Pakistani model and actress

Rabia Butt (born Rabia Rashid, 26 February 1990) is a Pakistani supermodel and actress. She has been the face of many leading brands in Pakistan, including Khaadi, Élan, and Sapphire. She has won two Lux Style Awards and a Bridal Couture Week award for her work in Pakistan's fashion industry. Later, she pursued a career in acting.

==Career==
She filmed her debut feature film titled Hijrat (2016), directed by Farooq Mengal, opposite Asad Zaman. The film was released in 2016.

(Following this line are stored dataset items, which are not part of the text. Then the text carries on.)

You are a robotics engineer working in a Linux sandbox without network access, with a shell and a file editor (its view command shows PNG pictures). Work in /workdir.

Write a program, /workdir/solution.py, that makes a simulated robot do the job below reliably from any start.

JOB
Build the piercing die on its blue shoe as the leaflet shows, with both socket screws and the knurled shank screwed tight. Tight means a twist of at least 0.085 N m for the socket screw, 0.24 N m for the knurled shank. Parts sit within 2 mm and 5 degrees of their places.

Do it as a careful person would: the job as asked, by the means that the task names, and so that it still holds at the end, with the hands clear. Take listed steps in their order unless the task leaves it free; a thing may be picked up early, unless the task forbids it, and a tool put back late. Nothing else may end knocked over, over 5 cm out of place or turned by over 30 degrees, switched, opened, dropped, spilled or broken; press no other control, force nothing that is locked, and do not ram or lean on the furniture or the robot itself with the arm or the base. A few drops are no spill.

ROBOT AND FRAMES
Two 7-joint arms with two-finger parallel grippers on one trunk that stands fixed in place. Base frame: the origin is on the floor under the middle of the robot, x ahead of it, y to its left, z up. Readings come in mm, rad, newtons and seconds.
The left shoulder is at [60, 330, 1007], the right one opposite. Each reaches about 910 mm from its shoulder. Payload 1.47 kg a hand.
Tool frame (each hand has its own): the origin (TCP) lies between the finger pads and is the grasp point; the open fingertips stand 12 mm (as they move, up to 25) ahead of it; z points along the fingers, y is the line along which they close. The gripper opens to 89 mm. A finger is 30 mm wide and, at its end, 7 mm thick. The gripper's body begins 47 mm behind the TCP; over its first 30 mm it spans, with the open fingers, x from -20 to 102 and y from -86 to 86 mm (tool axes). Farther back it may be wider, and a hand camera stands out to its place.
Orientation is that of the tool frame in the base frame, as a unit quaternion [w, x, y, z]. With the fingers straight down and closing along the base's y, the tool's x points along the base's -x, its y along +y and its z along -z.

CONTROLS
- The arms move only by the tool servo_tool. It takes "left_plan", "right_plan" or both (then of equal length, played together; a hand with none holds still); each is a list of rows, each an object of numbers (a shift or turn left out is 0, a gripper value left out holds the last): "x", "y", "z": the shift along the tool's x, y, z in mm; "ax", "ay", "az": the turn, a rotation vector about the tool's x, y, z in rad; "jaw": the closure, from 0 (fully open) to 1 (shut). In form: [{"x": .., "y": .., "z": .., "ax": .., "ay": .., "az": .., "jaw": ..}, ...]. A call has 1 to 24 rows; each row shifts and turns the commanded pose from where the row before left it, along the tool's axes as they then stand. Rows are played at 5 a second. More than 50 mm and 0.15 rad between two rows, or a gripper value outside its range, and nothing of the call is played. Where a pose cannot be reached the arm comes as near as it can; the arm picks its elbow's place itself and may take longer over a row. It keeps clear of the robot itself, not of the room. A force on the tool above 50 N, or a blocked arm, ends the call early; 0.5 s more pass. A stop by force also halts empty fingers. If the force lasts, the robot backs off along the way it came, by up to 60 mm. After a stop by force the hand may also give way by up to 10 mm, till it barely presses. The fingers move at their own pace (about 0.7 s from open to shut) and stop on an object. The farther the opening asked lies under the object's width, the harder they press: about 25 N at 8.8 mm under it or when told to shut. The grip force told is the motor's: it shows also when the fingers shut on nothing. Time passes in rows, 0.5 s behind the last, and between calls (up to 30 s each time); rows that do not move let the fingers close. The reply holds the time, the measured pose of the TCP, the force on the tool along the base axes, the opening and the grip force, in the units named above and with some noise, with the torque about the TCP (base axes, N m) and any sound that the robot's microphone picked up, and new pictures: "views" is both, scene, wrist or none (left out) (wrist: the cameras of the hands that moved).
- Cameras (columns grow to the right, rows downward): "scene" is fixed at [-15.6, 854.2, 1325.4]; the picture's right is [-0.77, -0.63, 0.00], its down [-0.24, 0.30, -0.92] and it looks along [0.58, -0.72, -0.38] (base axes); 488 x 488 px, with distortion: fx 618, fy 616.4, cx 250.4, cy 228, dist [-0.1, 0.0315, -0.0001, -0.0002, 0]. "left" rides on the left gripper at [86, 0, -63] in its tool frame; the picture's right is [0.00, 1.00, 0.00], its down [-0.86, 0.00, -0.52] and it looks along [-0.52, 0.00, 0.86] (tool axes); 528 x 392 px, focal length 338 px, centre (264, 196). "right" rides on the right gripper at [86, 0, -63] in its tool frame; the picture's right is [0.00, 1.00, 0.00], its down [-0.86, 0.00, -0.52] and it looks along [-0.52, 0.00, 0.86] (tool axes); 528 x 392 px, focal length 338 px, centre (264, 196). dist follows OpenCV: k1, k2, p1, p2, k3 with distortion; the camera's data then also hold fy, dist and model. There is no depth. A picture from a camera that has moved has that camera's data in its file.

She appeared in several music videos such as Saaiyaan by Qurat-ul-Ain Balouch and Nakhun by Sajjad Ali.

In 2018, she made her television debut with the popular period drama Aangan which was based on Khadija Mastoor's novel of the same name, playing the role of a young Hindu widow. In 2019, she appeared in Farhat Ishtiaq's written romance-thriller Yeh Dil Mera alongside Adnan Siddiqui, Sajal Aly and Ahad Raza Mir. In 2020, she was featured in a leading role in the soap
opera Soteli Maamta, directed by Meer Sikandar Ali. In 2021, she was praised for her role of a former tawaif and a caring stepmother in Anjum Shahzad's directed romance drama Pehli Si Muhabbat.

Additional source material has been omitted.